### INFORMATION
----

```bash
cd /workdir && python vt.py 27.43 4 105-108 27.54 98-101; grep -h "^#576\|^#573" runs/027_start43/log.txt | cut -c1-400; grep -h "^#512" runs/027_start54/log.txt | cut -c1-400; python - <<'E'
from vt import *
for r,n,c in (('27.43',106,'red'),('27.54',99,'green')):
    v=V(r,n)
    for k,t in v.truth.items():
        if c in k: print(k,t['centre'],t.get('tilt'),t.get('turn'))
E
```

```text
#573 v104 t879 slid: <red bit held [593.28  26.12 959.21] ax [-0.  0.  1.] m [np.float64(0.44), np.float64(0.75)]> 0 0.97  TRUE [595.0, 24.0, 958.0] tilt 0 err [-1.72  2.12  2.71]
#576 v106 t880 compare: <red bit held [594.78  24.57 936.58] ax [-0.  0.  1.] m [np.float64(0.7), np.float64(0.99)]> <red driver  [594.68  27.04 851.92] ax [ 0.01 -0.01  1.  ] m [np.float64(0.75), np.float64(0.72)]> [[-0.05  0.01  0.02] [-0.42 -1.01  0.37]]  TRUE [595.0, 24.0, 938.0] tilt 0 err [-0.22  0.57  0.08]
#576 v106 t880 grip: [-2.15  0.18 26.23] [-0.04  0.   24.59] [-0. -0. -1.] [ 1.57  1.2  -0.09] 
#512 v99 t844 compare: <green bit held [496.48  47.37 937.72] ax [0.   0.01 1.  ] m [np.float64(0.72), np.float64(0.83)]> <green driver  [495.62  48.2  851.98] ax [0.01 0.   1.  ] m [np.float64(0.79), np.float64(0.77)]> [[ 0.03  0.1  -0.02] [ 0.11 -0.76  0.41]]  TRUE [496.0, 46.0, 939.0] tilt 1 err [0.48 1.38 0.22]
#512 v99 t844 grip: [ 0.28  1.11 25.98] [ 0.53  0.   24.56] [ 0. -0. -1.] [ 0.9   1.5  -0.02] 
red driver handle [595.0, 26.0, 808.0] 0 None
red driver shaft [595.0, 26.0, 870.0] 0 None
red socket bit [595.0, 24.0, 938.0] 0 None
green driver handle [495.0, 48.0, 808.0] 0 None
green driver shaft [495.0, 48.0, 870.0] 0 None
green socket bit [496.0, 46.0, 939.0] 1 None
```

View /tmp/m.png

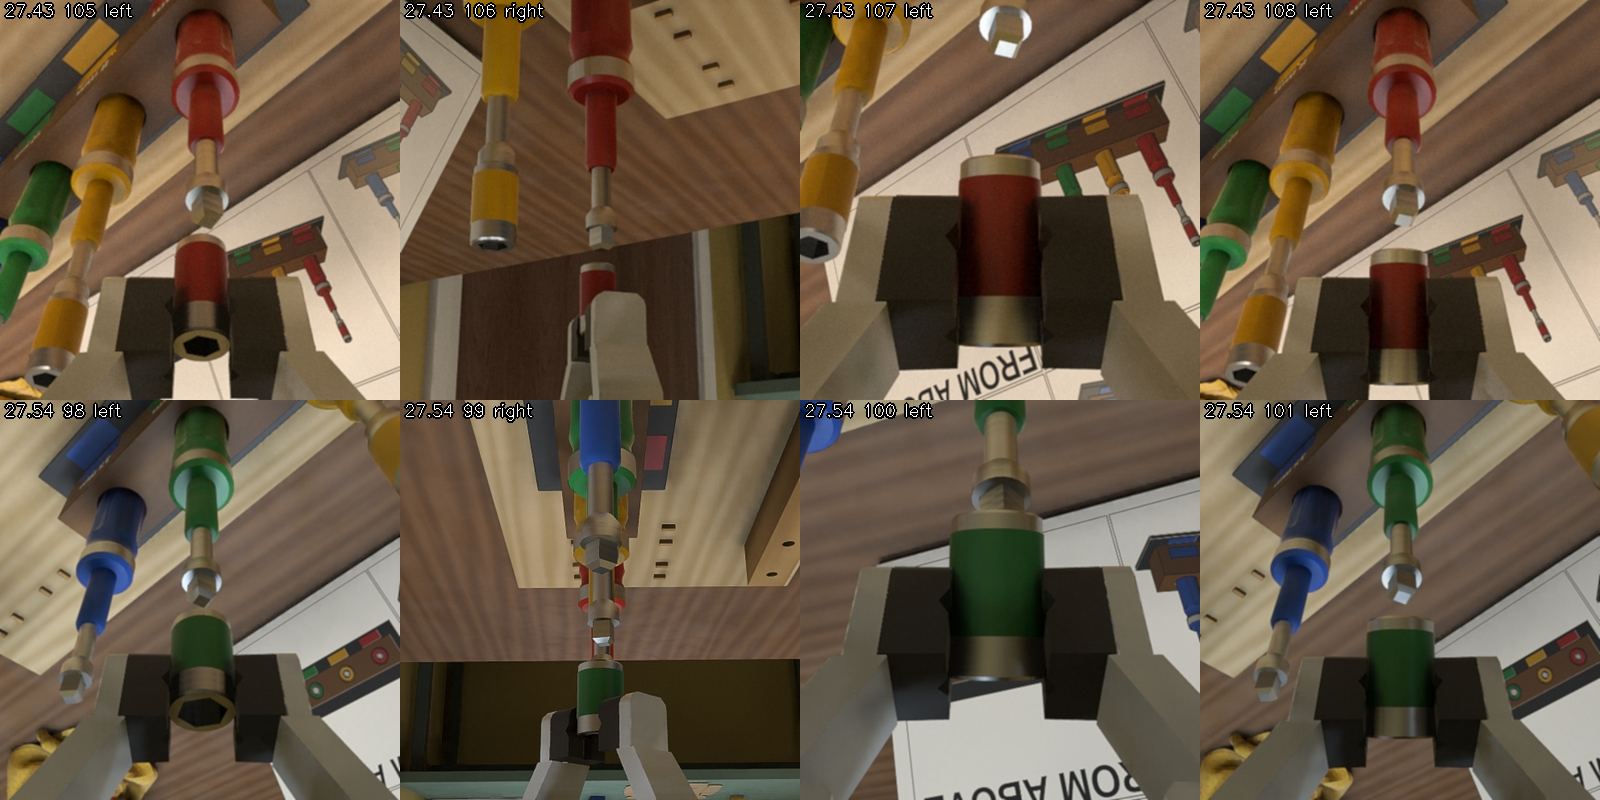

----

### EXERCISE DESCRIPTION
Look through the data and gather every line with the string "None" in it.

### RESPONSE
red driver handle [595.0, 26.0, 808.0] 0 None
red driver shaft [595.0, 26.0, 870.0] 0 None
red socket bit [595.0, 24.0, 938.0] 0 None
green driver handle [495.0, 48.0, 808.0] 0 None
green driver shaft [495.0, 48.0, 870.0] 0 None
green socket bit [496.0, 46.0, 939.0] 1 None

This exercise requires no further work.